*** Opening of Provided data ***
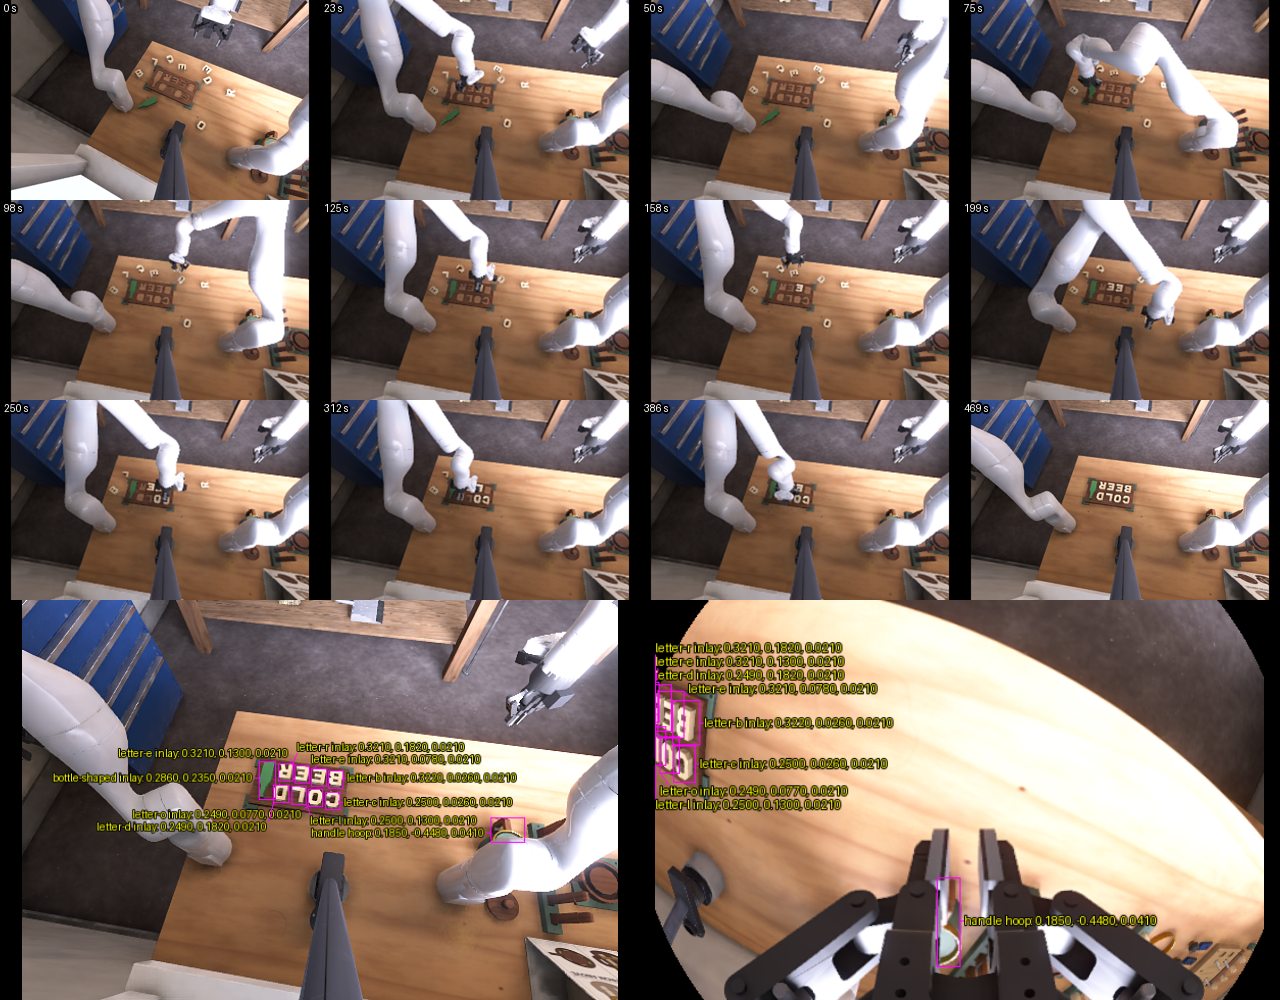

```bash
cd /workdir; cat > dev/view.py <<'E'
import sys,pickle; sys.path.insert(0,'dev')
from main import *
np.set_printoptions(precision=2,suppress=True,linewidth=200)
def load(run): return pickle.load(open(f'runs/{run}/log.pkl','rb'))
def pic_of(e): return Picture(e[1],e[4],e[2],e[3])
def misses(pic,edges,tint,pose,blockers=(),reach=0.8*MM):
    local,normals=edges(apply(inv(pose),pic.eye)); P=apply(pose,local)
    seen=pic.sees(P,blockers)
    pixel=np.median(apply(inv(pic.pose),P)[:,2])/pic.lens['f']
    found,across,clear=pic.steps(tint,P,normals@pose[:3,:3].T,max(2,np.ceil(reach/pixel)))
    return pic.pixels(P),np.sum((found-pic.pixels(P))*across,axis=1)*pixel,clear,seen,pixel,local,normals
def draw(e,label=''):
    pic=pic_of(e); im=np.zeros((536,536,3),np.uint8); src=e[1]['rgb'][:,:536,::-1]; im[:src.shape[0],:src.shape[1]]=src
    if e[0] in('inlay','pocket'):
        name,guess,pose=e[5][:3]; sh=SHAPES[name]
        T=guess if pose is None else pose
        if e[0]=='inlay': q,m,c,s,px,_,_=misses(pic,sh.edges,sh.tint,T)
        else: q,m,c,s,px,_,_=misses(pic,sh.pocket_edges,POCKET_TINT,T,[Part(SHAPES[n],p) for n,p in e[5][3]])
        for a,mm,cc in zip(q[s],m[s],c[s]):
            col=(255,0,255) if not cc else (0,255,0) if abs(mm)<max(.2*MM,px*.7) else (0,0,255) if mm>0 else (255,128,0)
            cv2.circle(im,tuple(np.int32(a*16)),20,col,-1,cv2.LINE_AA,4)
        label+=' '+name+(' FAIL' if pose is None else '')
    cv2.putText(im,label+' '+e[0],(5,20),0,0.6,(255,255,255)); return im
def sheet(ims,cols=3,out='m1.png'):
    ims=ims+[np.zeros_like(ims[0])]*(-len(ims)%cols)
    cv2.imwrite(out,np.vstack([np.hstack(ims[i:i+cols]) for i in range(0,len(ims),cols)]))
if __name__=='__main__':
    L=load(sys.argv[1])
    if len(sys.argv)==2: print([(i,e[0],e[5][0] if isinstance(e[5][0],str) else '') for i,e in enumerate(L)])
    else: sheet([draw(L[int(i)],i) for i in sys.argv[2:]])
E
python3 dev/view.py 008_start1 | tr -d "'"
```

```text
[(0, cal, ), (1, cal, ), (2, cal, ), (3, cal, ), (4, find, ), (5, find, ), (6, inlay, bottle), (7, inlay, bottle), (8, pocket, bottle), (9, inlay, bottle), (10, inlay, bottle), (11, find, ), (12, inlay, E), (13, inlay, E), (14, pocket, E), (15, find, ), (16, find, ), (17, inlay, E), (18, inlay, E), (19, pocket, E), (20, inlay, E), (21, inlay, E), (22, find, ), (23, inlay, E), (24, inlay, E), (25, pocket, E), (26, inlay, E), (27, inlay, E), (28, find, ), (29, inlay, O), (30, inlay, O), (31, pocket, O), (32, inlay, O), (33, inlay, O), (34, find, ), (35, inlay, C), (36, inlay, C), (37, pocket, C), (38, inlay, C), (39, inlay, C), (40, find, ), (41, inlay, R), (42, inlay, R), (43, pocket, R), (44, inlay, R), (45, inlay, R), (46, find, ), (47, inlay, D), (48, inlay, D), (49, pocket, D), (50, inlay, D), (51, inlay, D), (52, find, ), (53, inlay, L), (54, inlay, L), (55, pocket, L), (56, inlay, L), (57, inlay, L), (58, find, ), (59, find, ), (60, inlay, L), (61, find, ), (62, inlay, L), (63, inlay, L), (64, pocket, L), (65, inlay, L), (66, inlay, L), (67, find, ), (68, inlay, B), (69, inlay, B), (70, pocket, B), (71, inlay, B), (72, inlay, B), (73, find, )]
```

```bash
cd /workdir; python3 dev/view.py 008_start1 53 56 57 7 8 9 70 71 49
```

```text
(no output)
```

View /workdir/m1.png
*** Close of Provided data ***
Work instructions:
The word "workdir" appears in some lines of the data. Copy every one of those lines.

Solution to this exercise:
cd /workdir; cat > dev/view.py <<'E'
cd /workdir; python3 dev/view.py 008_start1 53 56 57 7 8 9 70 71 49
View /workdir/m1.png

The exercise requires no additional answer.